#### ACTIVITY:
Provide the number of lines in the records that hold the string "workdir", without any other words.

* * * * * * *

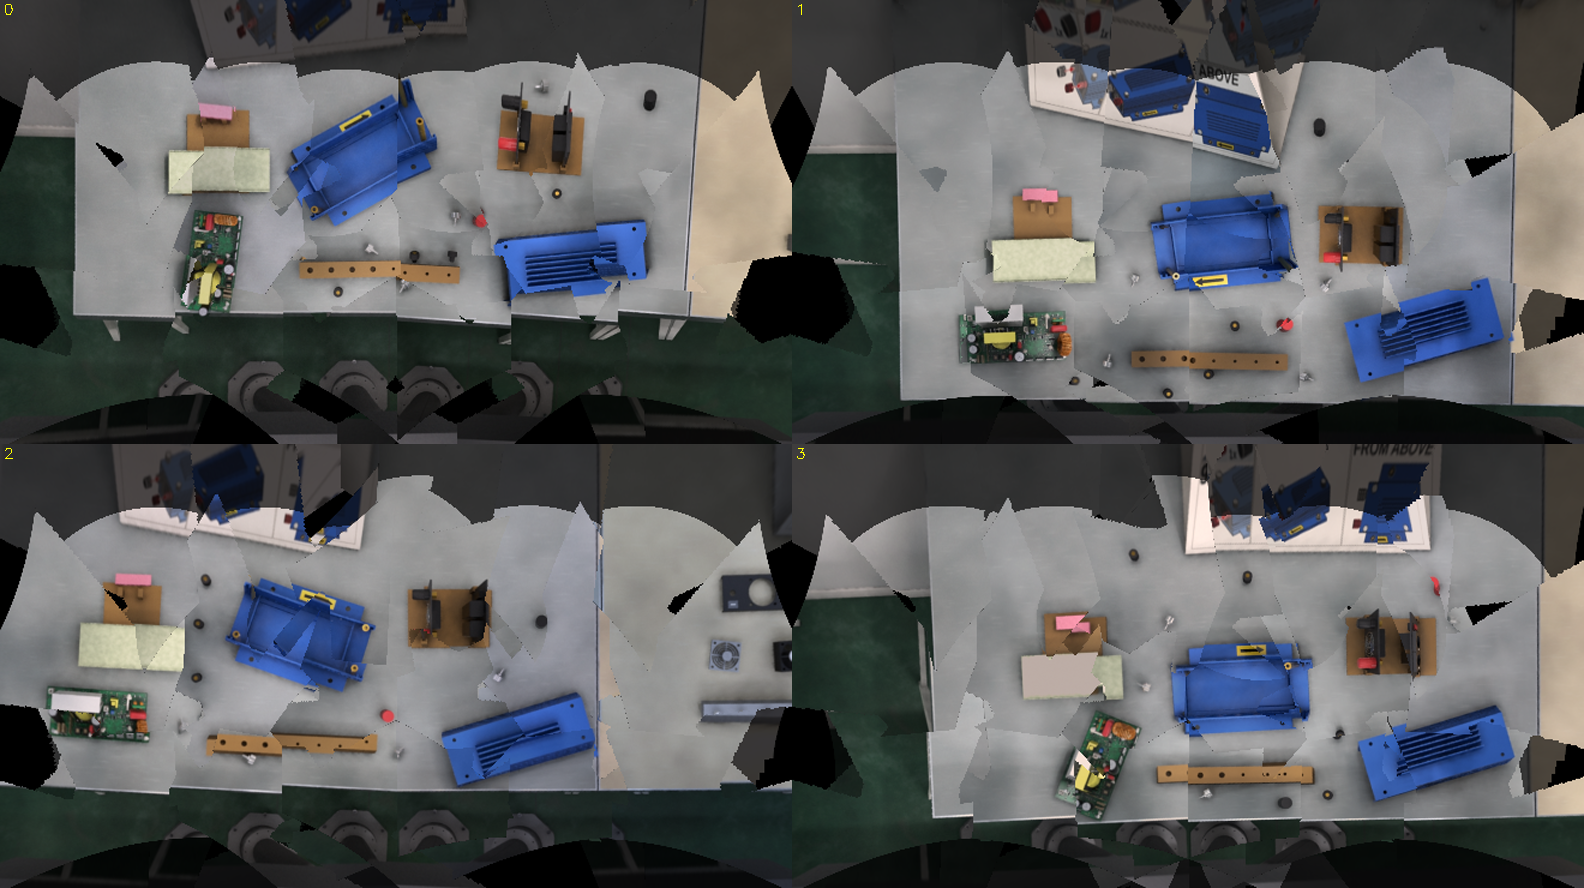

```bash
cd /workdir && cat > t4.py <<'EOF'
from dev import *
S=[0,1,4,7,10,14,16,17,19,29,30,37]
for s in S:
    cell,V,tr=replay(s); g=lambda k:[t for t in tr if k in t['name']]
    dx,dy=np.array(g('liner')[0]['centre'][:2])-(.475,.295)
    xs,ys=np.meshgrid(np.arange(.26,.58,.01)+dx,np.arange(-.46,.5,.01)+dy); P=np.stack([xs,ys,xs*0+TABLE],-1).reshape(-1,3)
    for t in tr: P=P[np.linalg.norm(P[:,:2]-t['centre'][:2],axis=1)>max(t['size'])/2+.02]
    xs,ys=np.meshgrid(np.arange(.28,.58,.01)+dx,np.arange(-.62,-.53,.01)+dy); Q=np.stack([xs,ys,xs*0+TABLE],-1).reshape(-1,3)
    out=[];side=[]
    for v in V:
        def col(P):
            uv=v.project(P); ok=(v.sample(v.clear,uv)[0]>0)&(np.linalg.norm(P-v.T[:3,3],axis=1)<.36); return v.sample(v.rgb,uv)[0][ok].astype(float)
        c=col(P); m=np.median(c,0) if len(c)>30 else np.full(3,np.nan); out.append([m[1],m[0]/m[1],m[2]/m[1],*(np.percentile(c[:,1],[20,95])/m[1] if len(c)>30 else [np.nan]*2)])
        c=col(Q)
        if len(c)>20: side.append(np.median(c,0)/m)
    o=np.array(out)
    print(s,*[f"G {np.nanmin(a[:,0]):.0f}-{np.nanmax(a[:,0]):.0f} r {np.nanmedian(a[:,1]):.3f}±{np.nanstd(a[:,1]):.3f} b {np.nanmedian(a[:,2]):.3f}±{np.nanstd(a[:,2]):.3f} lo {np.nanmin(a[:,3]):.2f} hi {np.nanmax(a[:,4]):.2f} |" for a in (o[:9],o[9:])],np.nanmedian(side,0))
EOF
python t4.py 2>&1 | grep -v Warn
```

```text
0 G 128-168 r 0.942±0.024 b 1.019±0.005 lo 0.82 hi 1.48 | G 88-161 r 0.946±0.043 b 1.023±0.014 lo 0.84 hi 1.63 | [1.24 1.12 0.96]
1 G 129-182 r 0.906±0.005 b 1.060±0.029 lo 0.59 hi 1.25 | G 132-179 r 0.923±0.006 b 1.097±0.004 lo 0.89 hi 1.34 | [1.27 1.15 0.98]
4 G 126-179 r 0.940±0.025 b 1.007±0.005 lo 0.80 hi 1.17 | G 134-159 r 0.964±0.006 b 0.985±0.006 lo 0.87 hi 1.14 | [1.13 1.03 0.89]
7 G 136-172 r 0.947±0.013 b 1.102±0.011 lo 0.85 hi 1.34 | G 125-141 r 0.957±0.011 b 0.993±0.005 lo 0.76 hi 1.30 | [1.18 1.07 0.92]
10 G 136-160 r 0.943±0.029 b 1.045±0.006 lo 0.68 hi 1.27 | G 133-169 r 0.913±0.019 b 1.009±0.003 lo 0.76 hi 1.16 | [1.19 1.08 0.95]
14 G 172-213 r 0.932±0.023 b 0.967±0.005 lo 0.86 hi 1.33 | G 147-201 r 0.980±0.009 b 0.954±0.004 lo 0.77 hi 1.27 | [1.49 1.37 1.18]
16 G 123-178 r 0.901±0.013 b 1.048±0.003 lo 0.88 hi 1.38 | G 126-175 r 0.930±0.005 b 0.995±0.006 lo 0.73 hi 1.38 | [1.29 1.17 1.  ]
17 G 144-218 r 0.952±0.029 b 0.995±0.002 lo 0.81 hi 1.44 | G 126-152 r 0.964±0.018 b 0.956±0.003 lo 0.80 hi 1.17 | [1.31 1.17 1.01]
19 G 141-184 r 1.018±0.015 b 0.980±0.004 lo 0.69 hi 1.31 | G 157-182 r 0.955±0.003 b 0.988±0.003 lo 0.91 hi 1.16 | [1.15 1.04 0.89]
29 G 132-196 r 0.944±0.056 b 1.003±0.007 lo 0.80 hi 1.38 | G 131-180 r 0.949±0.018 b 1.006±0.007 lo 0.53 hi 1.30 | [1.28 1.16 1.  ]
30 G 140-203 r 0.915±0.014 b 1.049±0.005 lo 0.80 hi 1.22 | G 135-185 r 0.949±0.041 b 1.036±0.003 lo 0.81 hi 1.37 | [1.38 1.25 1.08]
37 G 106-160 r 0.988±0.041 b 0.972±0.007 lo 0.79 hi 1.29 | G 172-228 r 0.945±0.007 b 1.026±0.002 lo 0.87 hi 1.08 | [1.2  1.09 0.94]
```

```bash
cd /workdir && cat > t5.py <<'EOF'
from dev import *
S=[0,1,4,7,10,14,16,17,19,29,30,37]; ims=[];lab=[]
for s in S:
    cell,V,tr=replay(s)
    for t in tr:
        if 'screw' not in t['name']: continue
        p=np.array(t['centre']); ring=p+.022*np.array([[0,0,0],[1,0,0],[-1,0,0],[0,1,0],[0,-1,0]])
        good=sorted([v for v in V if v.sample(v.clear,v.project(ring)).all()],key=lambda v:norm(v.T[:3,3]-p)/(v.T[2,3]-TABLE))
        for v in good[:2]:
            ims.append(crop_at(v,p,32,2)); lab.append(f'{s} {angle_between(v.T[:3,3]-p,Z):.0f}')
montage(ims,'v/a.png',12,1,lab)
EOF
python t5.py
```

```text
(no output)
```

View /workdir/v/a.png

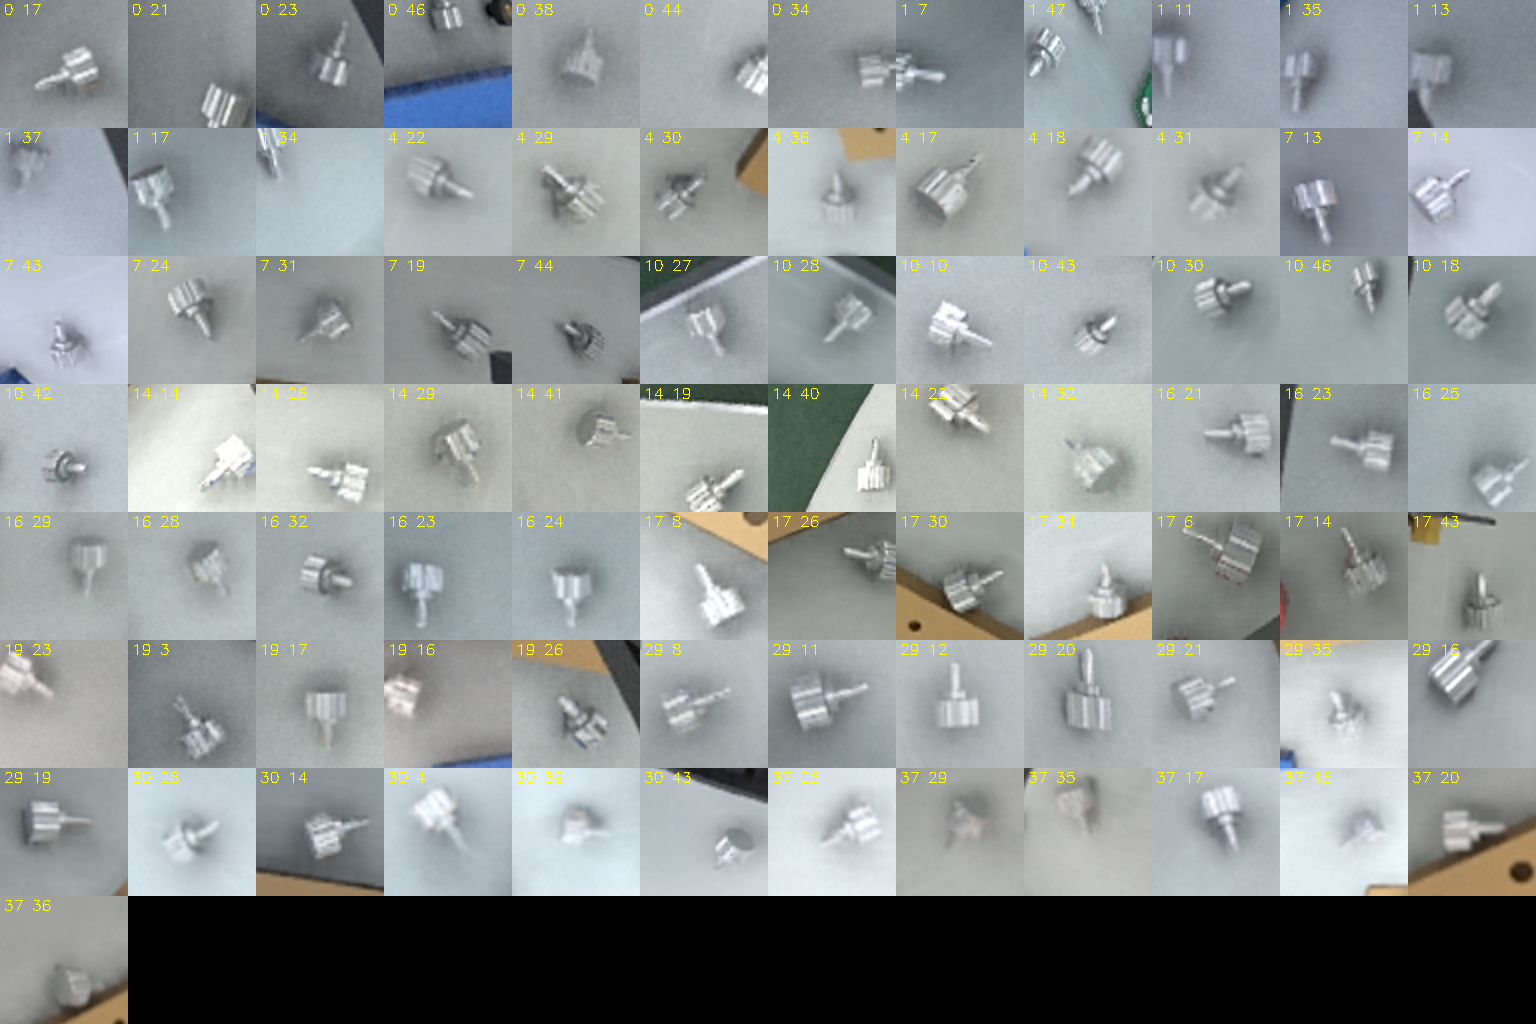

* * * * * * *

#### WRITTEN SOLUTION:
3